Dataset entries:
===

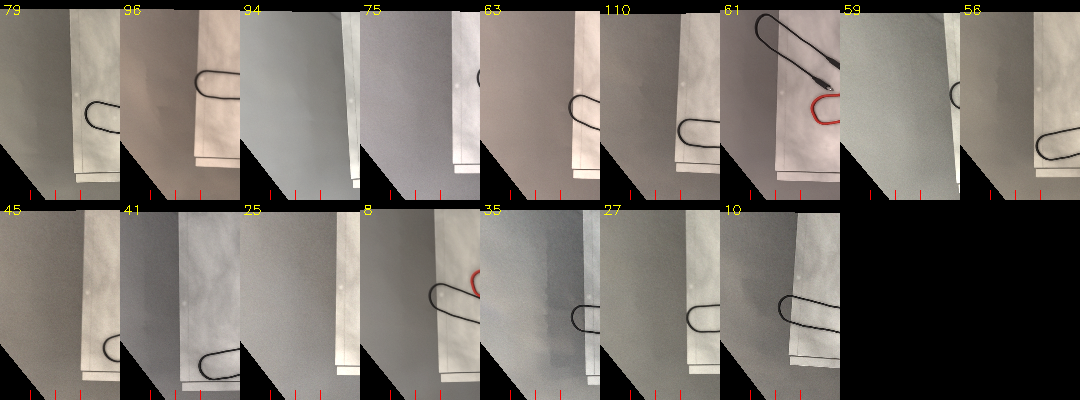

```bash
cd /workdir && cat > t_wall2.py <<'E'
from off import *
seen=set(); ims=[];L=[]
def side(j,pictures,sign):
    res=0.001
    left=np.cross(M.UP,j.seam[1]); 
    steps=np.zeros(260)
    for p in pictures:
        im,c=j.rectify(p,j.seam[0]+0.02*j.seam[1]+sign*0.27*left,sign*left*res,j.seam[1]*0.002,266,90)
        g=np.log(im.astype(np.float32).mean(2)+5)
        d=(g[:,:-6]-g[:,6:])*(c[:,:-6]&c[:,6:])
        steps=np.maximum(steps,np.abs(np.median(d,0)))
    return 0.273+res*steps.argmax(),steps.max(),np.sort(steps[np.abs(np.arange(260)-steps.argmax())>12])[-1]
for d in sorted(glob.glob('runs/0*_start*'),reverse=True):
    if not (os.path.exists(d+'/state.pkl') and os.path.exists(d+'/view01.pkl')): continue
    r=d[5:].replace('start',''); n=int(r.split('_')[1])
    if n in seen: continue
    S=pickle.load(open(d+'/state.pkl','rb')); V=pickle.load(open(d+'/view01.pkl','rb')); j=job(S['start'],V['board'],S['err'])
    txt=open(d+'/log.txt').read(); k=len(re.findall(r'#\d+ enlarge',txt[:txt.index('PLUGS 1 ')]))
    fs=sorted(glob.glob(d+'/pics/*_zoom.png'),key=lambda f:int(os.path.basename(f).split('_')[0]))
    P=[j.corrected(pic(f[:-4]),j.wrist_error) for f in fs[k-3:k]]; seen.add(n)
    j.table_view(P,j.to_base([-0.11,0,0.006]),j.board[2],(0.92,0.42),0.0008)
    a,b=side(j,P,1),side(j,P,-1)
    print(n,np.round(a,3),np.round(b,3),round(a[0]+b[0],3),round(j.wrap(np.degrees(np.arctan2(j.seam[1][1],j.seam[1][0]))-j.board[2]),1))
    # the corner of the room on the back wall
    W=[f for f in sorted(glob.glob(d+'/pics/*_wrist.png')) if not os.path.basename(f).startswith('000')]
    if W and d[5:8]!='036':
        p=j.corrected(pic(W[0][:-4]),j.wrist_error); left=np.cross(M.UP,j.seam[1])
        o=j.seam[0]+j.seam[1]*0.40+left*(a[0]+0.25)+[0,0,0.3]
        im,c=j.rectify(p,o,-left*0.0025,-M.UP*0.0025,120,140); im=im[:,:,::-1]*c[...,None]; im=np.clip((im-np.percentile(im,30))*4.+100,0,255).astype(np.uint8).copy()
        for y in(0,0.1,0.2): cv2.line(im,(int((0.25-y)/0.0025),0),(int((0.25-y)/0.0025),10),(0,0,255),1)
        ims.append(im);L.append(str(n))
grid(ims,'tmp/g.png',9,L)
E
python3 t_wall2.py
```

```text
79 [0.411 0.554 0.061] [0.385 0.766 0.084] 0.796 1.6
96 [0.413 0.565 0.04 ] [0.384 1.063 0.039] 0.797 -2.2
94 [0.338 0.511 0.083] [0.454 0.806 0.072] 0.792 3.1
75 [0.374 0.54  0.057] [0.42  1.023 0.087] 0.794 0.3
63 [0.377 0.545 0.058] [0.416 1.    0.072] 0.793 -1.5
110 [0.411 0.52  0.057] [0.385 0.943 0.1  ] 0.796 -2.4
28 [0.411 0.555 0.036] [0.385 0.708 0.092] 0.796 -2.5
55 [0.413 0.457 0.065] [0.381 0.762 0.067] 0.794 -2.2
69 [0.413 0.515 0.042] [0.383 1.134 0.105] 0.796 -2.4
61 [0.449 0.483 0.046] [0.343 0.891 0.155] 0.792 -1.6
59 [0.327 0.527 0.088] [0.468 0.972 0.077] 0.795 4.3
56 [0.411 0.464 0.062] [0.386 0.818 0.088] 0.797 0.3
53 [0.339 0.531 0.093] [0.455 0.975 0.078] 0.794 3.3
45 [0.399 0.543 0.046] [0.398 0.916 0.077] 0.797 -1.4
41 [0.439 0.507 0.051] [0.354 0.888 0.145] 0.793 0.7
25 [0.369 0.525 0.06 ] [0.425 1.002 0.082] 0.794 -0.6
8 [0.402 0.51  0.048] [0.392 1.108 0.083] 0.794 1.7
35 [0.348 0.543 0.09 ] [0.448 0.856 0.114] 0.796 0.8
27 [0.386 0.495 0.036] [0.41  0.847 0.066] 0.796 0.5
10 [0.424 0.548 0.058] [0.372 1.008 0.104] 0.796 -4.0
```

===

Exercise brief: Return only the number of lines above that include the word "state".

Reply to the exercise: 2